For IEMs on the other hand, the manufacturer has to assume (predict) all of these factors, plus the multitude of variances that also exist due to the different pinna. So, while it might seem like bypassing certain gain factors makes things easier (in this case the pinna flange and concha), it also introduces an additional point of variation.
So for example, if the tuning assumes pinna effect (a), matching the ear of person A, but person B’s brain is normalized for pinna effect (b), then it likely won’t sound right to person B, even if it’s fine for person A. This kind of goes back to the previous discussion as well, where differences in impressions are more likely to occur as a result of physical interactions or unique couplings - and in the case of IEMs, it’s literally bypassing a physical part of the ear that our brains are otherwise normalizing for.
I’m not trying to be argumentative but while I agree positional variance has a large influence, I don’t think that is what oratory1990 is talking about in that post. He doesn’t mention position. He mentions that a “specific individual deviates from the average” and “your ears will be very different from the 5128”.
Yes! This is a BIG deal begin able to compare measurements. For one thing it might shed some light on unit variance of various headphones.

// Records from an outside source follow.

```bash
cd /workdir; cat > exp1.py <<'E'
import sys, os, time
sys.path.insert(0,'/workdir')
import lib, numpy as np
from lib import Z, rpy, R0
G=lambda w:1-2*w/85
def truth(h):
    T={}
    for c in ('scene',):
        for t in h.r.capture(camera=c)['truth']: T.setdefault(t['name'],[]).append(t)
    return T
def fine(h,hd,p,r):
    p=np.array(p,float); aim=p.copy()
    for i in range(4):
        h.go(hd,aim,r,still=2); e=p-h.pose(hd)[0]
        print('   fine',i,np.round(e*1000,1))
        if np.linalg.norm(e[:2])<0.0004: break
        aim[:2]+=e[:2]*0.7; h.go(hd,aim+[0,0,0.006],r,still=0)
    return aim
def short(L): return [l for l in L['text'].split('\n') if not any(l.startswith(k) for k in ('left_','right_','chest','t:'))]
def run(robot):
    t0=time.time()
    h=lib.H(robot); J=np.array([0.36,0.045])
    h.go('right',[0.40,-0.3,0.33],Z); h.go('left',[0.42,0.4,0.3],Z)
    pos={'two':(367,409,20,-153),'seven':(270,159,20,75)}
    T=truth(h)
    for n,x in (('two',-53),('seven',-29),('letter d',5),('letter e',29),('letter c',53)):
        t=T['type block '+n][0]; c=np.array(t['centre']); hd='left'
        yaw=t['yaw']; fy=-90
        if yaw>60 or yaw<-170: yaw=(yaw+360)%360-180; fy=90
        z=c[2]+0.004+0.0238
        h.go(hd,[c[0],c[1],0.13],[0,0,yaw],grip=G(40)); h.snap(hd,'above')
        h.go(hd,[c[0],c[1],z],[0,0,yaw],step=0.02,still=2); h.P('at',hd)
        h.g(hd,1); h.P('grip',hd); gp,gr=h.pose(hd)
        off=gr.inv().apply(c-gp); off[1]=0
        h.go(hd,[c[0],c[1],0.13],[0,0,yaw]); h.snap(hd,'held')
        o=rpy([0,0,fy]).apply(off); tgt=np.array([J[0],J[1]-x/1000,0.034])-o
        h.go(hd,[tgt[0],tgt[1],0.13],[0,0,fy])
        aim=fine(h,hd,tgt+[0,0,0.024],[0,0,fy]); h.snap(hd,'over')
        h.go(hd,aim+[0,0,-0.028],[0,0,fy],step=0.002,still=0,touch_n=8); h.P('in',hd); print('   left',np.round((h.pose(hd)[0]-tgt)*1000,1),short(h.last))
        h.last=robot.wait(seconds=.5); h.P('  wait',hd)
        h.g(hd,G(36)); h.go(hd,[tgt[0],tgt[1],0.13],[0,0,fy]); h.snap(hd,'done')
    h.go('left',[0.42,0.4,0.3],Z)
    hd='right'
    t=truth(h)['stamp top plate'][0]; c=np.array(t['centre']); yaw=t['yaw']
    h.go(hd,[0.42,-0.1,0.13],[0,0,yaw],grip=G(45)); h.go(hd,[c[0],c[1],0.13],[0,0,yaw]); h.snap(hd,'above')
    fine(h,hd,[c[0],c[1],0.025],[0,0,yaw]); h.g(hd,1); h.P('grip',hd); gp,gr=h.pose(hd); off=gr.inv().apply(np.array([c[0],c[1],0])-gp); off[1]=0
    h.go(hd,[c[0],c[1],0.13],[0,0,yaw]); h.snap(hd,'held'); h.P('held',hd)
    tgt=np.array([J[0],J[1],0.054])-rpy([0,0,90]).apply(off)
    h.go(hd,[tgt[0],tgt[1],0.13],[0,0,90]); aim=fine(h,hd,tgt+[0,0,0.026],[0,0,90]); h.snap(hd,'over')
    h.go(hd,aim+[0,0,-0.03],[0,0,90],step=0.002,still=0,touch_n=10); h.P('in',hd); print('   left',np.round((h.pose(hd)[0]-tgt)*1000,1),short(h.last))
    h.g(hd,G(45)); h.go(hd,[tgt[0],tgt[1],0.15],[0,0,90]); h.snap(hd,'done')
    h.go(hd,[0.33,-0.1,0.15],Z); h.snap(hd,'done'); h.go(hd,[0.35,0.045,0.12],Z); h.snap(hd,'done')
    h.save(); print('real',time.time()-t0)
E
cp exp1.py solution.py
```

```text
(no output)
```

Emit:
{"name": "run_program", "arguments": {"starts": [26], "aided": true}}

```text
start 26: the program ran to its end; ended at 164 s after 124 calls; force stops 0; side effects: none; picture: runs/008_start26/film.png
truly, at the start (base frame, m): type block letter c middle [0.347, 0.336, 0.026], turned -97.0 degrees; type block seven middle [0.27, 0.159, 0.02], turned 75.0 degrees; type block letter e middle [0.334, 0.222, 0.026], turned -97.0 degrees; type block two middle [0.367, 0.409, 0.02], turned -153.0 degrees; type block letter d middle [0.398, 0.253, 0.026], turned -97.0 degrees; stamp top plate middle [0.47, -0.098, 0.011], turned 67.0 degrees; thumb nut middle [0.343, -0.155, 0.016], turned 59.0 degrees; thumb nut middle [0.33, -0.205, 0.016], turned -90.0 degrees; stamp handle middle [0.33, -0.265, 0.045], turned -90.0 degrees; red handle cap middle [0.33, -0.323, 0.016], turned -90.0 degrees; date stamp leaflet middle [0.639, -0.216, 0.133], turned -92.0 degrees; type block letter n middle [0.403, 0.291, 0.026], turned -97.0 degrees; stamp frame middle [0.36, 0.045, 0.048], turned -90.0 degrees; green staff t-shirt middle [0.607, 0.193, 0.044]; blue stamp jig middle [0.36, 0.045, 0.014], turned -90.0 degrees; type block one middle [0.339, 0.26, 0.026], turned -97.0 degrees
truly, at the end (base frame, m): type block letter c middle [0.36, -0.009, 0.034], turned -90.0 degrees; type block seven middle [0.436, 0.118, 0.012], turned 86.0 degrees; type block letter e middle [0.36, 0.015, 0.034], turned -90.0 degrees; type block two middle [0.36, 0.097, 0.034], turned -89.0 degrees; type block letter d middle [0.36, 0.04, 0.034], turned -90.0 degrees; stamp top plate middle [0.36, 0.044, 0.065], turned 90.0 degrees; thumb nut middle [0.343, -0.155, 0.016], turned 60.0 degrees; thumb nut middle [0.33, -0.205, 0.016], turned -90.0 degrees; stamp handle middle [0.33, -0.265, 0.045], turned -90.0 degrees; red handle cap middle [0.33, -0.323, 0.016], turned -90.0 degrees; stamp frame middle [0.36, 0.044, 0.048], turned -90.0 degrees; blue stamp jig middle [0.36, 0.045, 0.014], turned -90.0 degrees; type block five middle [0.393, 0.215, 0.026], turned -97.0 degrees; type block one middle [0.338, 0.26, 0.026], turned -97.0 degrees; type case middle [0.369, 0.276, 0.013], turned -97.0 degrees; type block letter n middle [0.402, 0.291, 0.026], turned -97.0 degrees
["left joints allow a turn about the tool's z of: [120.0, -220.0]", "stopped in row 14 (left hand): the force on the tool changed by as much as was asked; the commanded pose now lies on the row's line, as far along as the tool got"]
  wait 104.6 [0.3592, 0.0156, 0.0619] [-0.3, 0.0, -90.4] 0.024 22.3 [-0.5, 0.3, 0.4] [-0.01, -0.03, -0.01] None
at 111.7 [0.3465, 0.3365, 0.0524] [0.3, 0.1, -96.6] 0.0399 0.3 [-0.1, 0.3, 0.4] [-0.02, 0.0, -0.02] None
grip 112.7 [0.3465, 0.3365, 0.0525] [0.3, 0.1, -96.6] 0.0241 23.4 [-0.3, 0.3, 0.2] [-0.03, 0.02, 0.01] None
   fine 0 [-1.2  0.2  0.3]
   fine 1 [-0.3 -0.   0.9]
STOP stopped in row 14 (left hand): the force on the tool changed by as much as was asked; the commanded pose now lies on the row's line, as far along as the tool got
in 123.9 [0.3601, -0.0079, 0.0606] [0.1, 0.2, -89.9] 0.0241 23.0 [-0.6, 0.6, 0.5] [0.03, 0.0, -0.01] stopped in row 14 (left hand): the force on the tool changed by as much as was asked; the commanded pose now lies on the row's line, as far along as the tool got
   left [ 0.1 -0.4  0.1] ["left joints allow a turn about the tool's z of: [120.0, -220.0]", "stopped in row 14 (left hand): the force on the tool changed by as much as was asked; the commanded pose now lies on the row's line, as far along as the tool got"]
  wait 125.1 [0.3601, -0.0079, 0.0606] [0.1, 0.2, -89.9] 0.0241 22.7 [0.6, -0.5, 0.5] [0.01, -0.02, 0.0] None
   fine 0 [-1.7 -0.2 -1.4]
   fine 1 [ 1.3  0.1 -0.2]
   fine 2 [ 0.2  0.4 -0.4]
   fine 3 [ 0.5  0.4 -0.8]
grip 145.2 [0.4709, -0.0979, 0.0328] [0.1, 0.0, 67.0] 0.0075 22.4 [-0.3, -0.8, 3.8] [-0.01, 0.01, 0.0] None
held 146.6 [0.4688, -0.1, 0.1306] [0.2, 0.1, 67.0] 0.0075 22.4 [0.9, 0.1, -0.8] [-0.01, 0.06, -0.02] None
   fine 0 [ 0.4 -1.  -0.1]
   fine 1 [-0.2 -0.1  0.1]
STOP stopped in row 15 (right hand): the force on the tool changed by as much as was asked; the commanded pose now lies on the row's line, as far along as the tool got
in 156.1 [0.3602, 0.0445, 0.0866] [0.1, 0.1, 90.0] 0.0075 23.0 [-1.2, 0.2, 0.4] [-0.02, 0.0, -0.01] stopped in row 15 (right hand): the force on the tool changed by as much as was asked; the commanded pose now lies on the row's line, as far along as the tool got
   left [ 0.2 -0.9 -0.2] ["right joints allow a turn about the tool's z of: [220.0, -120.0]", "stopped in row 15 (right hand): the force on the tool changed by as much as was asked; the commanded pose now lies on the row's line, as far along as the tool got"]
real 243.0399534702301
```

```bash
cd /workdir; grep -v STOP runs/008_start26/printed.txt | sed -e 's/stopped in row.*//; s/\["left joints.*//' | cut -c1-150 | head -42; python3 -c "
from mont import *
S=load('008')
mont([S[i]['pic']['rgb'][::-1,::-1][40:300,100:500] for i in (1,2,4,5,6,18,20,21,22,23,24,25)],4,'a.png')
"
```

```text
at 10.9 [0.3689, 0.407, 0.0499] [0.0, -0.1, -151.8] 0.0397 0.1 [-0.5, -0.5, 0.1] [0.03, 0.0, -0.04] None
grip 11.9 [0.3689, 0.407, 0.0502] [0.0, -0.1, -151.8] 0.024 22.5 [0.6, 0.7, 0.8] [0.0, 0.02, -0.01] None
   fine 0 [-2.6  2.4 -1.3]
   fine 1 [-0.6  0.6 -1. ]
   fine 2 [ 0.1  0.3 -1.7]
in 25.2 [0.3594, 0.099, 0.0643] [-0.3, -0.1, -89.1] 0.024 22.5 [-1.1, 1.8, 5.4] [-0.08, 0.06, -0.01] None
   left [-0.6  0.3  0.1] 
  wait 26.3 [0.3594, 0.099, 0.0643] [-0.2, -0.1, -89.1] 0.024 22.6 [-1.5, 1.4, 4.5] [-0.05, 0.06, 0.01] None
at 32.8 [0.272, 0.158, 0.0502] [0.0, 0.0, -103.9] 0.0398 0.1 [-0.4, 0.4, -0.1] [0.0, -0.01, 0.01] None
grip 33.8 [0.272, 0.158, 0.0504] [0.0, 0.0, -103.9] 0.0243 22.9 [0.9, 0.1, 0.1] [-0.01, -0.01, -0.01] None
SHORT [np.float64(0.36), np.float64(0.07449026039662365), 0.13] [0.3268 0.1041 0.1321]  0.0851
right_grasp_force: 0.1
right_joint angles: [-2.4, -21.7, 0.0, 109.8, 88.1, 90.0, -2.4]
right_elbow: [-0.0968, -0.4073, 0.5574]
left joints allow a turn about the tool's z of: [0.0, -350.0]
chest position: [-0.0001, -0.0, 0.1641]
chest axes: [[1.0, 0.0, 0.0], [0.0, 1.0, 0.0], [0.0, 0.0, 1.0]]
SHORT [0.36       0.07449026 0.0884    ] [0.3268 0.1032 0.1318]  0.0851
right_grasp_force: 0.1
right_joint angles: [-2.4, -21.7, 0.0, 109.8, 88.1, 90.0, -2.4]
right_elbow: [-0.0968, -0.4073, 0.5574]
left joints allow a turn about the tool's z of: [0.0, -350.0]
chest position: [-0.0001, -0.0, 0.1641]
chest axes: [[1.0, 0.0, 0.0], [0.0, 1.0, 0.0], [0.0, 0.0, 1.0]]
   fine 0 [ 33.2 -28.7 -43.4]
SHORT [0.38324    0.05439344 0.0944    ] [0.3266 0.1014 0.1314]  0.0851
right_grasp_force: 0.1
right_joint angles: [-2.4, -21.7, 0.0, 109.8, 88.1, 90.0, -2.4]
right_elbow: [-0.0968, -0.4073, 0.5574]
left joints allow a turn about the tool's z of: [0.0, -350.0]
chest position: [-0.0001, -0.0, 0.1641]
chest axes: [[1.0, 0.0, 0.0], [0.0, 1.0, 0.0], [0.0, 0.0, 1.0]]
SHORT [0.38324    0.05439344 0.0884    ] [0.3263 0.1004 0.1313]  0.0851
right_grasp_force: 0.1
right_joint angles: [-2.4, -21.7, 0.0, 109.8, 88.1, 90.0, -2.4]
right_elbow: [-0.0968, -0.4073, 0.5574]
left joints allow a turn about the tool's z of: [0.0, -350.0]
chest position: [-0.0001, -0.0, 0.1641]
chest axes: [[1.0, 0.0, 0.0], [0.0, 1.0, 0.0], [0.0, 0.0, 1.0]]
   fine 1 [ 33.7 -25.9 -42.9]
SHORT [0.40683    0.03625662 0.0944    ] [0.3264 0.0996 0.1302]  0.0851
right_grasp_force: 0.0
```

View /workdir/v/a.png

And for another if (like me) you are interested in using EQ it gives multiple data sets to choose from.
Yes, I’m just meaning from conversations I’ve had with him. I should amend my post because you’re right this isn’t what he’s talking about in what you’ve quoted. But you can see the effects of positional variance on even the 711 rigs. By the way, there is a connection there. As you’ve noted, coupling differences (on different people), will influence the effects similar to that of positional or clamp pressure variance. The nice thing about testing by ear however is that you can generally get a sense of where it sounds the most appropriate - as in which position sounds best. That’s not so easy to do with just the rig, you have to kind of match it to what you hear when it’s at its best position.
Would it be useful to publish a sort of “best case / worst case” for high frequencies?
The idea would be to show the best/worst results from different positions on the test rig which would give a range of what different people could experience.
That may well require a norming study with a variety of human participants. A test rig is a model of ears based on an ‘average’ or ‘median’ human head/ear size, shape, and placement. It’s just a model.
A norming study would test specific frequencies with different people and headsets in different positions. The process would be a lot like going to an audiologist for a hearing test. And tedious. And costly.
After that one would know for sure what people COULD experience – then fold that back to the test rig (model) to validate its ability to cover the full spectrum of the possible.
I think when it comes to publishing measurements, we should be aiming for ‘best case’, because you can get some very strange results that would be immediately recognizable as wrong when listening.
I’m struggling now to make sense of drastically different conclusions in reviews. Is it differences in perception, differences in equipment/setup or just old fashioned people trolling?
Too many mutually-exclusive conclusions about the same headphones.
Edit: I don’t mean the official headphones.com reviews. I was talking about reviews from various different sites.
Yeah, the position and clamp force will vary with the individual just like ear shape. And all three together will influence (if not determine) the interaction between the headphone and your ears. I hadn’t thought of that.